In addition, the relationship between Turkey and Iran, on the one hand, and the Arab world, on the other, exemplifies the four prerequisites for diffusion to take place. First, there is an asymmetry between Iran and Turkey, and the Arab world. The two countries’ achievements are impressive on an objective scale –and even more so when compared to the Arab world, where the achievements are more modest and failure has been more common than success. Second, the models or ideas that many Arabs believe should be copied from Turkey or Iran have a broad and comprehensive effect on their societies. A close look at the economic, social, and structural successes in Turkey and Iran shows that they encompass the totality of each society. Third, the call in the Arab world to adopt parts of the successful Turkish and Iranian models is based on a study of these successes and the conviction that the situations in Turkey and Iran, on the one hand, and the Arab world, on the other, are analogous, so that it would certainly be possible for the latter to emulate or adopt the Iranian and Turkish experience in specific areas. Fourth, there is broad support in large sections of the Arab world –both among the masses and the elites– for adopting the successful models from Turkey and Iran. In other words, the idea of learning from these two success stories enjoys the broad public support and is not just the pet project of regimes and rulers.

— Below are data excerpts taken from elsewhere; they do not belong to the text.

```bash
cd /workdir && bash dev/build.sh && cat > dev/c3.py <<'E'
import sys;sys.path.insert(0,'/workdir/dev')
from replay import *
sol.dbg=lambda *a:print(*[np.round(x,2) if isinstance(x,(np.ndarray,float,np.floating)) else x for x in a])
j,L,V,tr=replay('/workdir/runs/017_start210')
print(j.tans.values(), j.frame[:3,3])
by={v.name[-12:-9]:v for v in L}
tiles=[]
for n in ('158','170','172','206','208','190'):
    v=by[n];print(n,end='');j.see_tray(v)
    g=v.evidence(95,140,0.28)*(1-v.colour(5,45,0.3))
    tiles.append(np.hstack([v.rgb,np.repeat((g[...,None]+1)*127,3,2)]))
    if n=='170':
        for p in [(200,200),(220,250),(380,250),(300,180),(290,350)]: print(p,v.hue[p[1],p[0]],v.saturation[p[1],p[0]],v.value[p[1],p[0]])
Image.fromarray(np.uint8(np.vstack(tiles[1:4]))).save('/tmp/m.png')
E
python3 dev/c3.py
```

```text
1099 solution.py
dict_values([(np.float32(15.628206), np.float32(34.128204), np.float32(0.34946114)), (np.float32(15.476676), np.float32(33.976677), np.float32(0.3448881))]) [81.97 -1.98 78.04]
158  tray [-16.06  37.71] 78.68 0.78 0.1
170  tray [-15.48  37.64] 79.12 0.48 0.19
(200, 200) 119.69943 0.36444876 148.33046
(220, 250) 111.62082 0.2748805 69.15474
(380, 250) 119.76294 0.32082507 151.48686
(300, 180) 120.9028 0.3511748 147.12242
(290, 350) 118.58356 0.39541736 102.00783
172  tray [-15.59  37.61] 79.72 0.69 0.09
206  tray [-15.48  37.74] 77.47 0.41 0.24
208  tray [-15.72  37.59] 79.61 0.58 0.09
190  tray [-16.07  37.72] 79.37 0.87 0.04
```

During the years before the eruption of the Arab Spring, especially following the rise to power by Erdoğan in 2002, and the intensification of western pressure against Iran under the shadow of its nuclear project, many Arabs among the public as well as the elites expressed a high level of admiration for the Turkish and Iranian experience and these countries’ successes in different domains. This growing admiration was accompanied by a clear call by Arab elites and activists to emulate and adapt different aspects of achievements by Turkey and Iran into the Arab world.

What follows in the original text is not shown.